Given the scale of the problem, you would think public health authorities across the globe would have concrete plans of action to combat it. Instead, they are trotting out the same tired twentieth-century ideas to deal with twenty-first-century problems. They are still reading from the decades-old ‘tobacco playbook’. In the nanny statist’s mind, only banning things, taxing them to suppress demand, robbing people of choice through regulation or shaming them into making ‘better’ decisions can solve a ‘problem’ like obesity. 

Tax-and-ban strategies don’t work, but they are convenient to the public health lobby. As a result, from Britain to Australia, we are all heading further down the road to gratuitous intervention in citizens’ diets and lifestyles. Take, for instance, the ‘junk food ad ban’, a deranged policy dreamt up by Public Health England and rubber-stamped by the nominally Conservative government. 

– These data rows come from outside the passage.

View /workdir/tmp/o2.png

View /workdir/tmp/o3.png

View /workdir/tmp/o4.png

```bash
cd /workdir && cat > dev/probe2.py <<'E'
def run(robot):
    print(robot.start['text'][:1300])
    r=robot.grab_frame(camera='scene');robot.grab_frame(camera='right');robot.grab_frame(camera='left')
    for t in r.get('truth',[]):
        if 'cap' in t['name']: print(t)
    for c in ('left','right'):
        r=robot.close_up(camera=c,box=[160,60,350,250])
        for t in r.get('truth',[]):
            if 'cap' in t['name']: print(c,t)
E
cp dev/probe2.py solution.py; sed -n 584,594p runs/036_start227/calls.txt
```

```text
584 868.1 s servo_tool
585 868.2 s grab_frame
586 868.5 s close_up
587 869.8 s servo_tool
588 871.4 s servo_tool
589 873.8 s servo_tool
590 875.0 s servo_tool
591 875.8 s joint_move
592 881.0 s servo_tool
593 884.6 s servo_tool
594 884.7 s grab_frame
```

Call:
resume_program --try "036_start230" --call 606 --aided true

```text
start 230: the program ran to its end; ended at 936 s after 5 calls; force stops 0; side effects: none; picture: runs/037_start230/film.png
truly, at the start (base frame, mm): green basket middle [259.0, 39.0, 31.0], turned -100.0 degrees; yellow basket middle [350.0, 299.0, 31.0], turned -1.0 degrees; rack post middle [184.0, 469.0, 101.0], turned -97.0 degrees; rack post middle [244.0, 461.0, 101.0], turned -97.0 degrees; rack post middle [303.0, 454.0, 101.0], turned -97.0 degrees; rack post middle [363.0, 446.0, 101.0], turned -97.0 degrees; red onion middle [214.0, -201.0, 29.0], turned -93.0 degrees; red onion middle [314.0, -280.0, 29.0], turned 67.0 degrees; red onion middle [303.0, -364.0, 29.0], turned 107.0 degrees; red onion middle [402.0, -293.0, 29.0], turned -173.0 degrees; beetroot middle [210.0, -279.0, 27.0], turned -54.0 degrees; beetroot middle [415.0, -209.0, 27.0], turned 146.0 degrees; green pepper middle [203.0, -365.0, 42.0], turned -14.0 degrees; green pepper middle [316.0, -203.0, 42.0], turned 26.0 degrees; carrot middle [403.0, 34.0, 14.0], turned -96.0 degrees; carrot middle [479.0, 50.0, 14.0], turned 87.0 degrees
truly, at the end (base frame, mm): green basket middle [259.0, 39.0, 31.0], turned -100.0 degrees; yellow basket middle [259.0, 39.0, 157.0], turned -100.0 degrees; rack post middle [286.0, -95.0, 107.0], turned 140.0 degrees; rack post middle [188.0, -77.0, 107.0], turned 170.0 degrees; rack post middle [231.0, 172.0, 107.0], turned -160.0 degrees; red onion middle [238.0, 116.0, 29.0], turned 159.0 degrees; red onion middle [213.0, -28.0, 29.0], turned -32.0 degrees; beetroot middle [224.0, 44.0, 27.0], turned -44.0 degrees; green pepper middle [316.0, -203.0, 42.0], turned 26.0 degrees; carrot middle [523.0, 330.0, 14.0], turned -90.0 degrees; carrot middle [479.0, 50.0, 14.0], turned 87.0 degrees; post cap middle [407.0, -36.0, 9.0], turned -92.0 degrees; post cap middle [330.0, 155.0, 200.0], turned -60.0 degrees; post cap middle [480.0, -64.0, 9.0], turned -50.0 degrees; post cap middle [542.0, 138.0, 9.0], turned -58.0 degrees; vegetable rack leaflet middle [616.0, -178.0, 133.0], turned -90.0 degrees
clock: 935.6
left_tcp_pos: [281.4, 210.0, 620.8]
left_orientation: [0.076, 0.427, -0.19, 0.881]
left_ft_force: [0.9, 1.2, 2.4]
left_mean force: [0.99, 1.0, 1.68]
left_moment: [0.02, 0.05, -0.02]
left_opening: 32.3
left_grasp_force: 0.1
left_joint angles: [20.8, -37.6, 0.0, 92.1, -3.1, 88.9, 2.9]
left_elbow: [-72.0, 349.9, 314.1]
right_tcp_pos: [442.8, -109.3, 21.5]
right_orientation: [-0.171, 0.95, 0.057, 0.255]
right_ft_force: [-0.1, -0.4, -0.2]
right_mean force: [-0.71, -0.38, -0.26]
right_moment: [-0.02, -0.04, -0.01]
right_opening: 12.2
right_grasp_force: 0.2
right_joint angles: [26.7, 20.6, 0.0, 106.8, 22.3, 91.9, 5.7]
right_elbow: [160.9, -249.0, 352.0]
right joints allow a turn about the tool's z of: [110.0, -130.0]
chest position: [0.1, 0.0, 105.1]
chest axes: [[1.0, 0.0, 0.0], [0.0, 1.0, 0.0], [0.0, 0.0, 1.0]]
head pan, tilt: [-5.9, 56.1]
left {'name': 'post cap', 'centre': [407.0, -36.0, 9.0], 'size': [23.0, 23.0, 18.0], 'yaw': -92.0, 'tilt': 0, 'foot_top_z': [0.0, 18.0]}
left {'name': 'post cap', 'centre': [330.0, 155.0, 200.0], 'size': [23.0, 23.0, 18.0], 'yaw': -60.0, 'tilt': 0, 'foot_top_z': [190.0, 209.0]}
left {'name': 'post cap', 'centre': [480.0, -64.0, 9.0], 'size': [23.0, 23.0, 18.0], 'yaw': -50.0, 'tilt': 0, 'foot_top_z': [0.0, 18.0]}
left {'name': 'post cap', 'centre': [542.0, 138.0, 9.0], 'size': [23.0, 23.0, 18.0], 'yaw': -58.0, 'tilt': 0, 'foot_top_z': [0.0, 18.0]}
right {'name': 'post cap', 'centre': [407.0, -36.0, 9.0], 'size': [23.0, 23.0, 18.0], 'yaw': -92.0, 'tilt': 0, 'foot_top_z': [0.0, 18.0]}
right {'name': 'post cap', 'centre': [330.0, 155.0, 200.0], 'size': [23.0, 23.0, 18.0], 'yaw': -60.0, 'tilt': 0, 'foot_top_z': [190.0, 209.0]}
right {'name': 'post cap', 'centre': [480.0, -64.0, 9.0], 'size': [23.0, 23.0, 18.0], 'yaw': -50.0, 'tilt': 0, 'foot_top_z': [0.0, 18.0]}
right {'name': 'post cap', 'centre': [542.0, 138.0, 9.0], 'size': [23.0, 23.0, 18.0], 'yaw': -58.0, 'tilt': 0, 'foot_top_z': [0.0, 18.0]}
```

The policy – banning promotion of foods the state deems unhealthy during daytime on TV – will gut-punch the food, advertising and broadcasting industries, just when Britain desperately needs post-pandemic economic growth. The reward? Children will consume an estimated 1.7 calories less per day. That’s the equivalent of 0.3 grams of lollies. And yet, the Australian public health lobby is now touting Britain’s junk food ad ban as a resounding success and pushing for something similar in Australia. 

In a preview of what might be next for Australia, Britain’s Overton window was recently shunted even further towards nanny statism when the government’s food tsar recommended introducing a regressive, punitive tax on all sugar and salt in order to ‘break the cycle of junk food dependency’. The authors of the report estimate that the policy would add £3.4bn (AU$6.4bn) onto families’ food shopping bills every year. Some critics, like Christopher Snowdon, head of lifestyle economics at London’s Institute of Economic Affairs, put that figure much higher. 

Artificially inflating the prices of everyday necessities only makes the poor poorer. Being poor is expensive enough as it is – because of the poverty premium, the poor already pay more for energy, credit and insurance and face higher rates of inflation. By making basic indulgences so expensive, today’s public health policy risks depriving the poor of pleasure and choice, while assuring them that it’s all for their own good. 

Obesity is the next pandemic. Australia’s public health authorities are asleep at the wheel and they need to wake up.